Shahzia Sikander: This took me almost two years.
Jeffrey Brown: Oh, really?
Shahzia Sikander: Yes.
Jeffrey Brown: In her most renowned early work, called The Scroll, she captured her own life within this history. That’s her, a ghostlike presence throughout the scene, which can be read left to right.
Shahzia Sikander: At the end you also see her. She’s painting herself, but you never really get to see her face. So there’s always this level of mystery.
Jeffrey Brown: In fact, the entire exhibition, titled Extraordinary Realities and starting at the Morgan Library and Museum in New York, is a kind of portrait of the young artist, mostly paintings from Sikander’s first two decades of work in the 1990s and early 2000s, a chance for us and her, now 52, to look back, but also see continuing connections.
Shahzia Sikander: I was interested in examining some of those projections. Like, what is tradition? How do we define tradition? How is tradition performed? And those ideas captured my imagination as a young artist that who dictated when and what in time is old, and what is avant garde?
And the more I examined it, the more I felt like there was room to reexamine, to reimagine.
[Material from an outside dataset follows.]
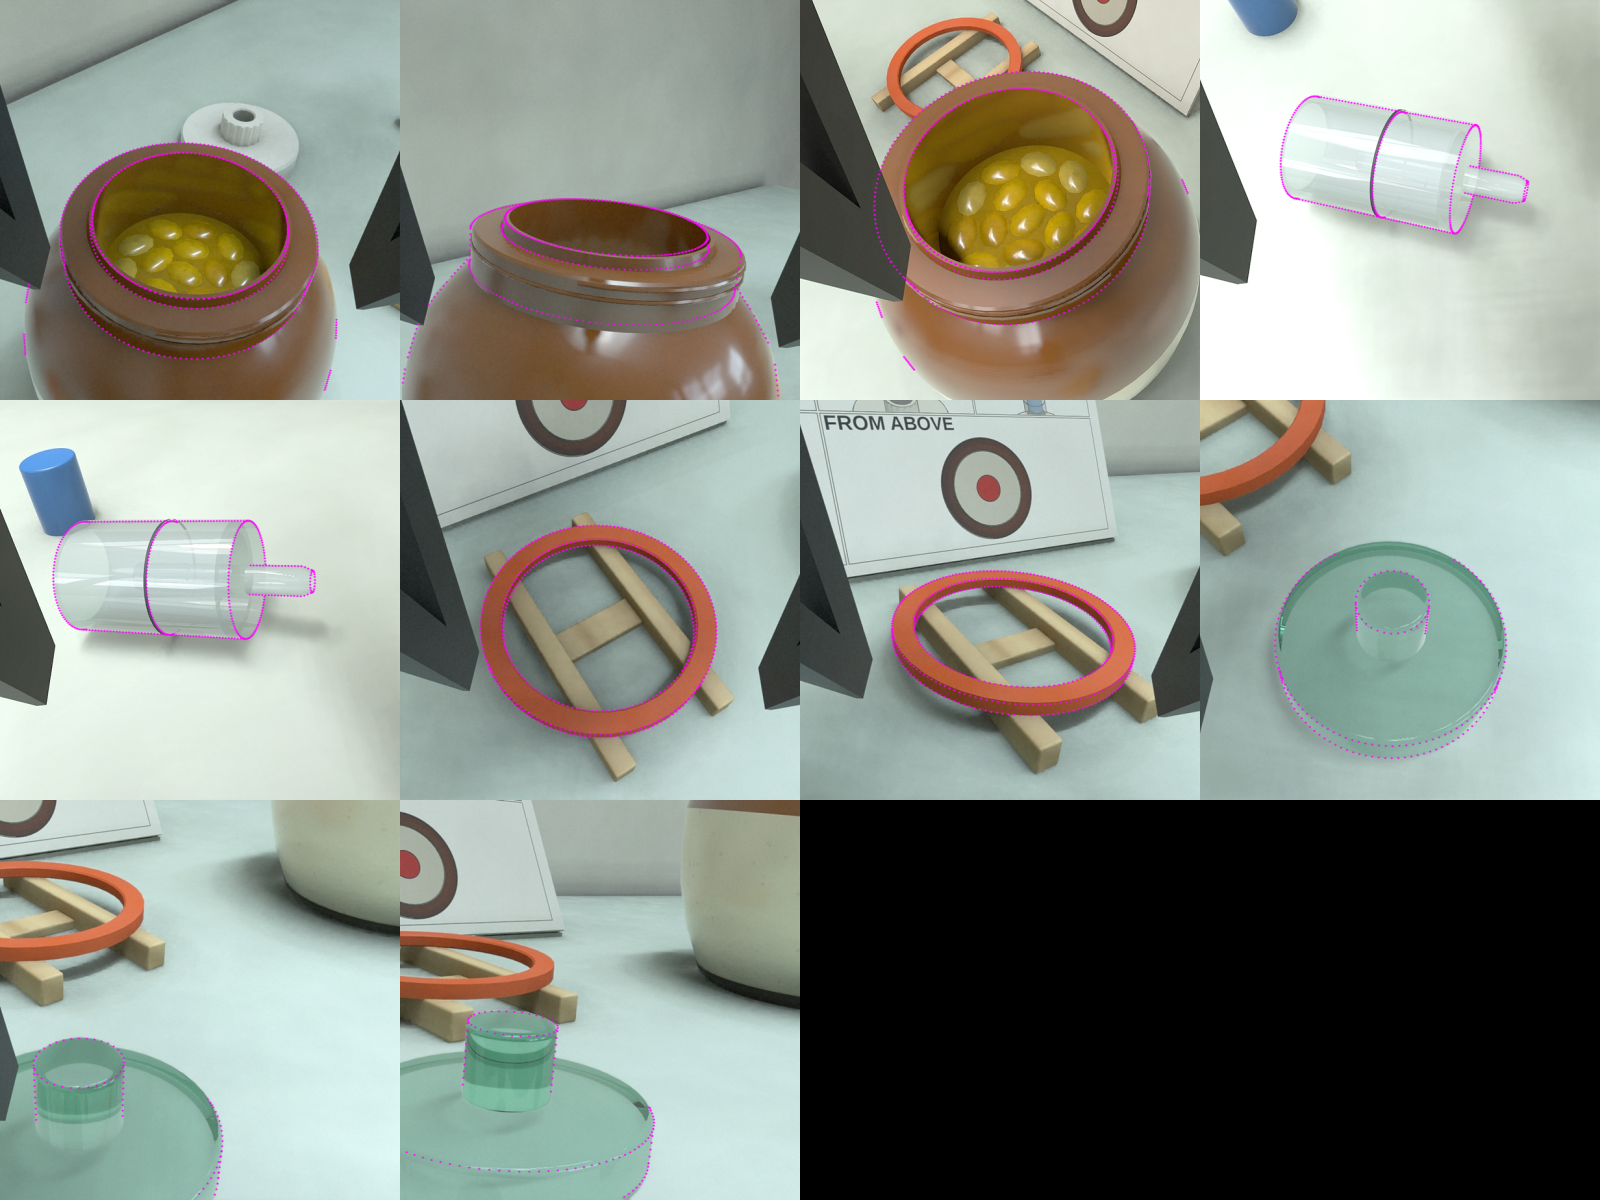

Jeffrey Brown: She began to layer image upon image, sometimes adding fantastical creatures and abstraction over refined details. She packed different kinds of information into small paintings, often using humor and wit angels, American flags for wings, in a reference to U.S. military interventions in the Muslim world.
In 1999, she did a painting titled The Faces of Islam for “The New York Times Magazine.”
What is the role of art that you see for addressing or responding to those kind of stereotypes?
Shahzia Sikander: The work was always resisting that type of fetishization, especially about the Muslim woman as needing to be saved, especially in how it gets played up in Hollywood, in media, in TV, in this.
And it has a deeper history of the representation of the veil in European colonial imperial history. And it counters it with other types of narratives, where the joyousness of the feminine, the inherent female agency, autonomy, ability to be creative, where its inner beauty, its inner strength is very present.
Jeffrey Brown: That shows itself especially in Sikander’s first sculpture, two women intertwined, a classical Venus and Hindu devata, both, she says, in a position of power.
In recent years, Sikander has worked in new forms and larger formats, including massive billboard projections in Times Square and a 66-foot glass and ceramic scroll for Princeton University.
Shahzia Sikander: So, I made this here. I basically took elements from some of the paintings.
Jeffrey Brown: She created a new installation for this exhibition, long strips of paper that bring her small painting and imagery to three-dimensional life and draw in the viewer.
Regularly defined herself as South Asian, Pakistani, Muslim, and more, she’s been determined to break out of the boxes.
Shahzia Sikander: The more categories, the merrier. If the work can speak to Asian American-ness, fine, Muslim American-ness, fine, female artist, fine, artist, great.
All those categories and boxes are fine, as long as one is not restricted to operate within one or two. And I think, when we talk about that, we are talking about the agency of imagination, and that’s the best part of being an artist, is that you can really soar.
Jeffrey Brown: Shahzia Sikander’s exhibition, Extraordinary Realities, moves next to the Rhode Island School of Design Museum in providence, and then to the Museum of Fine Arts, Houston.
For the “PBS NewsHour,” I’m Jeffrey Brown at the Morgan Library and Museum in New York.
Judy Woodruff: Some soaring art there.